Posted By: CAMom Re: Homework - 01/13/12 10:52 PM
Val- there is other research that refutes the above data too- it's really all over the place. I have read "Rethinking Homework" and also "The Case Against Homework", as well as a bunch of Kohn works. The general data seems to suggest that for middle class, parent involved students, homework has absolutely no affection on retention, standardized test scores or long-term memory until you reach the end of high school years. Homework in math in particular does show a pretty useful jump in the post-Algebra I period.

We're homeschooling this year in large part due to homework. My DS's school's philosophy was that 10 minutes per grade, per night PLUS 30 minutes of logged silent reading was a good idea. In addition, the kids all had long-term projects once a month. In third grade, on a good night, he had an hour of homework, on a bad one- it was more like 2.

All of the homework sheets were repetition of what had been done in class. In addition, the homework was not differentiated (to fill in "Gaps") so he would be doing 6th grade math in class and 3rd grade homework. I finally just gave up and stopped fighting. In a standards based report card system, it doesn't actually matter if you do the homework LOL! So he got a "U" for turns in homework on time and got an E+ "exceeds the standard" in everything else.

Posted By: Beckee Re: Homework - 01/14/12 02:30 AM
OK, putting stats geek cap on top of my teacher hat...

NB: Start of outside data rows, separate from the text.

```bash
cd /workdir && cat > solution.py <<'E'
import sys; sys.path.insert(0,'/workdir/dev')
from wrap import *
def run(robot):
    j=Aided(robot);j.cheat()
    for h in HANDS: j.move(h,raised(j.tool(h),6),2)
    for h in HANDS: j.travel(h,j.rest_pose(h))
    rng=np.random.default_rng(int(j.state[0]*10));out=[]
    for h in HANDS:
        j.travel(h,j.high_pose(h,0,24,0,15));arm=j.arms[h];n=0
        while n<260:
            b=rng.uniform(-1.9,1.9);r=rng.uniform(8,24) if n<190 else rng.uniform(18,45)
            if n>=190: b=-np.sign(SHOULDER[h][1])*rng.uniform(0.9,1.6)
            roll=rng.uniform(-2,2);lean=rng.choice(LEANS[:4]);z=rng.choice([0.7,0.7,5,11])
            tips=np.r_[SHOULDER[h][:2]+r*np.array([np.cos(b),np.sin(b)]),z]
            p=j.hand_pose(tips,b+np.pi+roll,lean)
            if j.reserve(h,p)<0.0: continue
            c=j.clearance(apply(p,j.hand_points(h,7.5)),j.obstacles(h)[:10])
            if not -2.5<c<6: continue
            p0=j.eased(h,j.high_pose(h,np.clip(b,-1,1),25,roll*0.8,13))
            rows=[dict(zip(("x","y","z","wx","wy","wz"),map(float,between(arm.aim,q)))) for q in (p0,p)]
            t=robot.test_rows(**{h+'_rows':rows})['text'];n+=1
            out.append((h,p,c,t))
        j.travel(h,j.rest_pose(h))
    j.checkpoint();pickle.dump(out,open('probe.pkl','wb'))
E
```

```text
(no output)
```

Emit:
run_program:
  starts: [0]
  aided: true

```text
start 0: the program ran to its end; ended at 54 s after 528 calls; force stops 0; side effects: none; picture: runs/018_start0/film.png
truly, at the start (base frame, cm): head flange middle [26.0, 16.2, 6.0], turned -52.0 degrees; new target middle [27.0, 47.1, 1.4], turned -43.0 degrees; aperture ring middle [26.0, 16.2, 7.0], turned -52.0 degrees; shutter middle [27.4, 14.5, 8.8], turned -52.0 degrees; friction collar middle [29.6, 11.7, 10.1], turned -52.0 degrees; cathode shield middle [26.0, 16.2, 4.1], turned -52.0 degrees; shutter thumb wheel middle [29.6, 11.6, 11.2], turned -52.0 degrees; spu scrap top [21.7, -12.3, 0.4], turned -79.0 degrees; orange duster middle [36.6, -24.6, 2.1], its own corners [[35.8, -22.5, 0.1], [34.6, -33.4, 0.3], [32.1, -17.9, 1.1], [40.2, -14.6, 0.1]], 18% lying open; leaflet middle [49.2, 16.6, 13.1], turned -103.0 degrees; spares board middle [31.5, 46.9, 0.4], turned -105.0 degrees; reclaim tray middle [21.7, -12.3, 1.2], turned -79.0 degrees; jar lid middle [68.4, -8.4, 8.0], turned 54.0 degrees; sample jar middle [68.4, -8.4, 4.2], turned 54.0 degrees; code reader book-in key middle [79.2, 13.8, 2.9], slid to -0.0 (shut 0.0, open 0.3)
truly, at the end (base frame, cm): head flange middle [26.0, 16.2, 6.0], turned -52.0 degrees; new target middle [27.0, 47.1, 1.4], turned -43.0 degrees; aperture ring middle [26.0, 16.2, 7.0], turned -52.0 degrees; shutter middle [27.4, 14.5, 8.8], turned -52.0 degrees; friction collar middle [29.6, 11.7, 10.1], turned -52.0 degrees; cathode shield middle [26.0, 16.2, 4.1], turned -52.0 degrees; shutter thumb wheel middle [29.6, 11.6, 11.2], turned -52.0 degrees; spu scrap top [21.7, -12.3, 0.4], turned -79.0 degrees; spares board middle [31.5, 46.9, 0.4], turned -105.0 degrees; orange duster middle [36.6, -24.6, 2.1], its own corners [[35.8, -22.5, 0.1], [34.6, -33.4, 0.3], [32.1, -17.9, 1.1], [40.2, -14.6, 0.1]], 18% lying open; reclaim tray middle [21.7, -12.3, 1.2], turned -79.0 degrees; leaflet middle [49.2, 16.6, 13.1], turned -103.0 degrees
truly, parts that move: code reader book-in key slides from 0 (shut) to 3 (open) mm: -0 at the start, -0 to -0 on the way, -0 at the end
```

NCLB requires the use of criterion referenced tests, not standardized tests. Yes, there are percentiles printed with the test scores. The theory goes that these scores are based on whether students have demonstrated they can do the stuff in the state content standards and benchmarks, so all students might potentially score as proficient.

The theory also goes that my state can somehow leap from having 44% of its students scoring as proficient in math to having 82% of its students scoring as proficient by 2014, but I do not see that happening.
Posted By: CAMom Re: Homework - 01/14/12 03:42 PM
By standardized, I mean each student is taking the same test at the same time. Differentiation of the test is not allowed (unless you have a very complex 504/IEP or in my state, a 1st language waiver).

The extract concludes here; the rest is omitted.